La position du locataire de la « Maison Blanche » sur ces sujets qui fâchent, entre, à l’évidence, en collision avec celle du chef de l’Etat. Sur la question du désarmement par exemple, Guillaume Soro s’est voulu très clair : il ne faut pas entendre, par ce vocable, le fait d’arracher les armes à tous ses soldats avant la tenue de la présidentielle.

 « Dans tous les pays qui ont connu un conflit de ce type, que fait-on ? On définit une plate-forme minimale sécuritaire qui permet de tenir l’élection. On n’attend pas que le dernier soldat ait déposé son arme pour aller voter. », a soutenu le secrétaire général des Forces nouvelles, laissant clairement entendre qu’il n’est pas question pour l’ex-rébellion de rendre son arsenal militaire avant la tenue de la présidentielle.

 Précisant la pensée de son patron, Félicien Sekongo, porte-parole des Forces nouvelles, est lui revenu sur la question le week-end dernier à Bouaké. « Il n’est pas question de venir désarmer les Forces nouvelles et laisser les FDS en armes. Seul le CCI, qui comprend les deux forces, restera en armes sur le terrain pour sécuriser le processus électoral », a-t-il dit devant les populations.

C’est donc clair, l’ex-rébellion n’entend pas se débarrasser de ses armes avant les élections. Une position totalement opposée à celle du chef de l’Etat et de ses partisans. Dans l’entendement du président Laurent Gbagbo, en effet, le moment est venu pour Guillaume Soro d’obtenir de ses chefs de guerre qu’ils déposent les armes et permettent ainsi la réunification effective du pays.

« Les deux points à l’origine de la crise, le désarmement et la question des listes électorales, ne sont pas contradictoires. Nous allons mener le combat pour leur résolution de front », a-t-il insisté, de retour de son séjour burkinabé, où il était allé se plaindre au facilitateur Blaise Compaoré. Une idée reprise en termes clairs par le « Monsieur élection » du Fpi, Sokoury Bohui.

« La seule chose qu’on leur (les Forces nouvelles, ndlr) demande, c’est le désarmement. Et tant que le désarmement n’est pas fait, il n’y aura jamais d’élection en Côte d’Ivoire. Il faut que cela soit très clair dans la tête des gens », a-t-il déclaré sur le site afreekelection.com. C’est la quadrature du cercle.

 Et le clash paraît inévitable dans ces conditions. Les positions restent tranchées également concernant le contentieux sur la liste électorale. Sur le sujet, Gbagbo et Soro ne parlent pas non plus le même langage. Là où Gbagbo réclame un passage au tamis de la liste des 5,3 millions, dont la nationalité ivoirienne était supposée acquise, Guillaume Soro, lui, ne veut pas qu’on y touche.

 « Je refuse que l’on touche à la liste officielle des 5,3 millions d’électeurs inscrits », a-t-il soutenu dans l’interview accordée à Jeune Afrique. Par ailleurs, le Premier ministre s’insurge contre la traque aux fraudeurs orientée vers les ressortissants du Nord : « Il ne nous a pas fallu longtemps pour nous apercevoir que tous ces présumés fraudeurs appartiennent à une même région, le Nord, une même communauté et une même ethnie ».

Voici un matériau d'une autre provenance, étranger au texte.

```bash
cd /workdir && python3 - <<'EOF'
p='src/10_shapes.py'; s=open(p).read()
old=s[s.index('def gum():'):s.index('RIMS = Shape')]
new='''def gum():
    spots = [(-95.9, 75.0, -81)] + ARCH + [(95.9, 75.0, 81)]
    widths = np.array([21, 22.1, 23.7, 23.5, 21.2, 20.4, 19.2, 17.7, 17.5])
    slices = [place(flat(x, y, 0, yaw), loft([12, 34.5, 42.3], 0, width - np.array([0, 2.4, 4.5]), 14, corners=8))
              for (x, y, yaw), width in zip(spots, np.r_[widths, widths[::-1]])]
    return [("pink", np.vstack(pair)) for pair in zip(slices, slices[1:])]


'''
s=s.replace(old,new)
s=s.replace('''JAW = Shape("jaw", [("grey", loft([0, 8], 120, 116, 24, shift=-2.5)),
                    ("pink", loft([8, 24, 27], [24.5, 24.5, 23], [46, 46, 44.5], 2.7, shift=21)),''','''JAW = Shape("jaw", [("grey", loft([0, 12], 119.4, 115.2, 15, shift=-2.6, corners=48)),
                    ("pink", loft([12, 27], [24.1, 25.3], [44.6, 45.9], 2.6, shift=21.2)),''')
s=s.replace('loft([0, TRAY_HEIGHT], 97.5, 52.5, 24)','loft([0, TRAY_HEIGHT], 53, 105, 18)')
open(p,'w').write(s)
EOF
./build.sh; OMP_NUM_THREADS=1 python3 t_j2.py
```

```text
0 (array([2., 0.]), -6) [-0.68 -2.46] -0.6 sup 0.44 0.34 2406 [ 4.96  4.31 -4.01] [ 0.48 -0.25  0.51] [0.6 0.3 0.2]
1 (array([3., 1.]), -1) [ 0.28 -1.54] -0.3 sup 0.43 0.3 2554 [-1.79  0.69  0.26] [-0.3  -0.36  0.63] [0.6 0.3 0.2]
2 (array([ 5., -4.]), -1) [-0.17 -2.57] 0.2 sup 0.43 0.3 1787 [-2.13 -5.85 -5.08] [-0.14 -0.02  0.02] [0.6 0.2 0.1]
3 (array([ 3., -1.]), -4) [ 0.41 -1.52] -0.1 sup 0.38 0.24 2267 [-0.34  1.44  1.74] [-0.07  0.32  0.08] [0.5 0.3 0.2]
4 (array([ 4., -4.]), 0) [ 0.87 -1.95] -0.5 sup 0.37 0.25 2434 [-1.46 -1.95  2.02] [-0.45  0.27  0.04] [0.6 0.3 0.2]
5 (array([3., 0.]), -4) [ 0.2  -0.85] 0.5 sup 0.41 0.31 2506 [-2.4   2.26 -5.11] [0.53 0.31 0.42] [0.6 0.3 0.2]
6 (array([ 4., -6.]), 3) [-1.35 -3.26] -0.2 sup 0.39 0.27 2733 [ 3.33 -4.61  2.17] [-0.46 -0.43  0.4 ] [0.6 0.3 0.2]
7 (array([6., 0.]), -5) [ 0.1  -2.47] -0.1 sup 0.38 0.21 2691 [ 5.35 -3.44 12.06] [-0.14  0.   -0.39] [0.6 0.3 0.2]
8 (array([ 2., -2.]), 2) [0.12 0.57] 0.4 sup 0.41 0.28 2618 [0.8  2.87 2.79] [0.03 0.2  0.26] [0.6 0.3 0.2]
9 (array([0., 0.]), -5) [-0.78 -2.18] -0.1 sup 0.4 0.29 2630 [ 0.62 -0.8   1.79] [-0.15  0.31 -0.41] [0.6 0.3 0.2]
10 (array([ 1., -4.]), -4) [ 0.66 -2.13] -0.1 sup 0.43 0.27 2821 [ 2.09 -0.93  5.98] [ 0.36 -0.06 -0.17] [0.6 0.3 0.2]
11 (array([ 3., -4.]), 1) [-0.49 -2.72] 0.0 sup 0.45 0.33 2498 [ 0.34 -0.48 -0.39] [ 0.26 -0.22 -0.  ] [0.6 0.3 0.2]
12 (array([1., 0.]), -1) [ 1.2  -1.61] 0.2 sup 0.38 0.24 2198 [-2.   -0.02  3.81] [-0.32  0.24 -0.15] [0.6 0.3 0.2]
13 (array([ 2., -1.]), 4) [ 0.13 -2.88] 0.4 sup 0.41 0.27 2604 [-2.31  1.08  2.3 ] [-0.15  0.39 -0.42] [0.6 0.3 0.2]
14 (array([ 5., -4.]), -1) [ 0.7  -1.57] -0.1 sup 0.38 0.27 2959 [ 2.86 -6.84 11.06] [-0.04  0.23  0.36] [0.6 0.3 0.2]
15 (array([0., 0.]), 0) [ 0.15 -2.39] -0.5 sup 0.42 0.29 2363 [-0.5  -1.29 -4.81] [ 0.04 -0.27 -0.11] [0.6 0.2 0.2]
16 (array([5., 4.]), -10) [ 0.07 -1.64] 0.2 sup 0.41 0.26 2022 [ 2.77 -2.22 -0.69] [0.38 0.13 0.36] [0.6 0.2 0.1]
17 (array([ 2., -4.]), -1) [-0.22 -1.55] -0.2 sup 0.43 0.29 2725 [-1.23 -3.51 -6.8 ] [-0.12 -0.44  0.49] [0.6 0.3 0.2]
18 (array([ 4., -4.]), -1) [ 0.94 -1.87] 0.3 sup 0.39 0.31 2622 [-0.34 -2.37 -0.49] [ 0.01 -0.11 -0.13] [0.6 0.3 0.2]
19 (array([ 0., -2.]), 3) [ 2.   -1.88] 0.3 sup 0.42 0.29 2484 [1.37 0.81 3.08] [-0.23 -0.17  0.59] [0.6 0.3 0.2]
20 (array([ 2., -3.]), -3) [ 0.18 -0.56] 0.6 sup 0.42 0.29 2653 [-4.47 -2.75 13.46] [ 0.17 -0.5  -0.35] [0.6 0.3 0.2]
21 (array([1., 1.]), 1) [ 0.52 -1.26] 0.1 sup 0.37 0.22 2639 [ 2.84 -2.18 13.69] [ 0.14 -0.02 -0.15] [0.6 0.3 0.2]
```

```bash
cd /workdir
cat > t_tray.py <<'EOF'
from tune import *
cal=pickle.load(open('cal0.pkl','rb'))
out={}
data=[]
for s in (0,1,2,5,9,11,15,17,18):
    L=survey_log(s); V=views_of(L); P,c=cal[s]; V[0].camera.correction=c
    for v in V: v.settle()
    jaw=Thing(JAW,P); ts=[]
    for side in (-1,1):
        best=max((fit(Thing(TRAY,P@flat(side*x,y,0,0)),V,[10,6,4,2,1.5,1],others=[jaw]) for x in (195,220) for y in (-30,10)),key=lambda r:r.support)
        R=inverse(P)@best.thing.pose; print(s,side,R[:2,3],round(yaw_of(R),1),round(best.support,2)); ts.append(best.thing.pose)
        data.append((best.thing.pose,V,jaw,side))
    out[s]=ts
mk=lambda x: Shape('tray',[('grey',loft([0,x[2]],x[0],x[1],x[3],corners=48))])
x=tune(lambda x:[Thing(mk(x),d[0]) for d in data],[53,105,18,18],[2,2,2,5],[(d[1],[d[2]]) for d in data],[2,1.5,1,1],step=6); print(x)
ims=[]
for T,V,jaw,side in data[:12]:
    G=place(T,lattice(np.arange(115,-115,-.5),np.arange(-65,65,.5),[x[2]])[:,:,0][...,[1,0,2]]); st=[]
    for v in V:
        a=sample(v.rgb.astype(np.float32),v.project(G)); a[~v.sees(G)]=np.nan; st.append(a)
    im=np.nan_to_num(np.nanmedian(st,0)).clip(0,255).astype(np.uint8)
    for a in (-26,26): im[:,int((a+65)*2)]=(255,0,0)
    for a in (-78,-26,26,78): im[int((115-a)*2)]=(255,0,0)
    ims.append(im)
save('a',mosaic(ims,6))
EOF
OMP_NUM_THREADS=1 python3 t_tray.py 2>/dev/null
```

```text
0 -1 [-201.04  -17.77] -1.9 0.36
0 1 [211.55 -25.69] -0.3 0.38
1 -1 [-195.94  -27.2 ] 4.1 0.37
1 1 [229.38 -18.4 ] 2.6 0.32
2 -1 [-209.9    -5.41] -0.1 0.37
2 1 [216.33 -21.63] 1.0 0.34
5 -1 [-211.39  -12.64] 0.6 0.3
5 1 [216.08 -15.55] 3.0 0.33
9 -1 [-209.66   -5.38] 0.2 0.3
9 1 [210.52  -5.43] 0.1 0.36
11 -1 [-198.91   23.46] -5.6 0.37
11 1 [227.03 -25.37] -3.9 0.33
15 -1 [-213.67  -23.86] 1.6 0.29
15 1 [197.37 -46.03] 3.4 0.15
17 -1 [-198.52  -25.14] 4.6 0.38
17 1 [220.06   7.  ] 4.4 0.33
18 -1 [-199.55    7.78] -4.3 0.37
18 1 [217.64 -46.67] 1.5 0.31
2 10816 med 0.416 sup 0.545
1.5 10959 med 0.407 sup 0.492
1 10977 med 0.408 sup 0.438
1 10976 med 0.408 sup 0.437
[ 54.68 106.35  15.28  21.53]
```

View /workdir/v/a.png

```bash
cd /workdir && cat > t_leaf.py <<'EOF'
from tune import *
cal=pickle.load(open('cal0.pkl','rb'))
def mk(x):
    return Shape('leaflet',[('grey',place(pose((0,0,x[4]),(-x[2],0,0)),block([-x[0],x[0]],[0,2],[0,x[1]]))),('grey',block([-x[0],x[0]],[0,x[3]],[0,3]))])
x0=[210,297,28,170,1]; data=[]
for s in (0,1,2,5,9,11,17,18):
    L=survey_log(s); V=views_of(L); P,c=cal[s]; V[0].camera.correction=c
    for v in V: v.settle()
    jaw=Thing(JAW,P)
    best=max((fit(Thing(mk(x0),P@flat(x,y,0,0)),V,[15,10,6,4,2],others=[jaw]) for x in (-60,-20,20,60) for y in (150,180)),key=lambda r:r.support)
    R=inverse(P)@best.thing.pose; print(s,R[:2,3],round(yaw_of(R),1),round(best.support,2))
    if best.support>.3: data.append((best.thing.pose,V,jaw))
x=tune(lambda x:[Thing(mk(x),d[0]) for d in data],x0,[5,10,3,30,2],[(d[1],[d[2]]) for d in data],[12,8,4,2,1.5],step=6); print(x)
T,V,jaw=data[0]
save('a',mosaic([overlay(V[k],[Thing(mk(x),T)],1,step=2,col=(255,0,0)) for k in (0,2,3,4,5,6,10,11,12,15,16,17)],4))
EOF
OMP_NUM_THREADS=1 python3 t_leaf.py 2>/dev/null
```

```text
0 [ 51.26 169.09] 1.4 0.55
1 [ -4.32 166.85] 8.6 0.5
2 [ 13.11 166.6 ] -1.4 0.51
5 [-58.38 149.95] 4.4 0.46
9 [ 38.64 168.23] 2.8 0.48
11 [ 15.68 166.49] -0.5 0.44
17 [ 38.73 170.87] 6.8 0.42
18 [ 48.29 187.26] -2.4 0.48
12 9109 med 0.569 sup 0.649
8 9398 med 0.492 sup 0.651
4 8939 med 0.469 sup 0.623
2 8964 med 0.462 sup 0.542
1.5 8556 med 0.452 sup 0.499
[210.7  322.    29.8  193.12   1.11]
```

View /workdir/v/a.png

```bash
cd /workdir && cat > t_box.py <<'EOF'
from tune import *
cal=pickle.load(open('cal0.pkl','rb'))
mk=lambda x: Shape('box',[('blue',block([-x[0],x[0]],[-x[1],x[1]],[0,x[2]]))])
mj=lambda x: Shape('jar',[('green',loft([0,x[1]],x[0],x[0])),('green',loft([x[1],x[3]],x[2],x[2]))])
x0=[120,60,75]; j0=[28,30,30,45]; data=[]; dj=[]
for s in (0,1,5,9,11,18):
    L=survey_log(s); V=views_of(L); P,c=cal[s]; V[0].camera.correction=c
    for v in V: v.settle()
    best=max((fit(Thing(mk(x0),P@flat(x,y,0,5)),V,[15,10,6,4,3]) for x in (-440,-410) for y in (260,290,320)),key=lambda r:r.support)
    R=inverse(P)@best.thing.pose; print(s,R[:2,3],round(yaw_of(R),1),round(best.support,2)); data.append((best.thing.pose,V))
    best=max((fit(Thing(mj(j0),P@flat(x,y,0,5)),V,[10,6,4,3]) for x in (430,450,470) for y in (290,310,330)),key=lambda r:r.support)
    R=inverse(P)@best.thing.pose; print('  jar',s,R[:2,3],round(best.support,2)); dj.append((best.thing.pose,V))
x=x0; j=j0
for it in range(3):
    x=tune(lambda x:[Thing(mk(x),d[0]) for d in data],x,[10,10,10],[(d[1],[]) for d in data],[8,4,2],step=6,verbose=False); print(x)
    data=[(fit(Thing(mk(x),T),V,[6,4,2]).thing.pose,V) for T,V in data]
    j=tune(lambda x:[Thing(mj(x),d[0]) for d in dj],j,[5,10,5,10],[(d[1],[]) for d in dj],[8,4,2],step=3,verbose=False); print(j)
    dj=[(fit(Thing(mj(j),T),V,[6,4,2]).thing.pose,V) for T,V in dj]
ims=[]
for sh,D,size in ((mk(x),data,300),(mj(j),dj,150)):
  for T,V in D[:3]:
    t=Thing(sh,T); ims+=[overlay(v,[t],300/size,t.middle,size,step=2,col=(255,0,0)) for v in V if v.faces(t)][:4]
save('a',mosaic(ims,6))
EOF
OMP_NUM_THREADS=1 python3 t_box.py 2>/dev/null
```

 N’en déplaise à Soro, Laurent Gbagbo reste déterminé à rechercher des fraudeurs aussi bien sur la liste litigieuse que sur la liste des 5,3 millions. Et cela, en soumettant ces listes à ce qu’il appelle « le croisement humain », c’est-à-dire la validation de la nationalité de chacun des pétitionnaires par un tribunal de type villageois. Ici également, c’est une quadrature du cercle que de vouloir concilier ces positions. Le clash semble donc inévitable.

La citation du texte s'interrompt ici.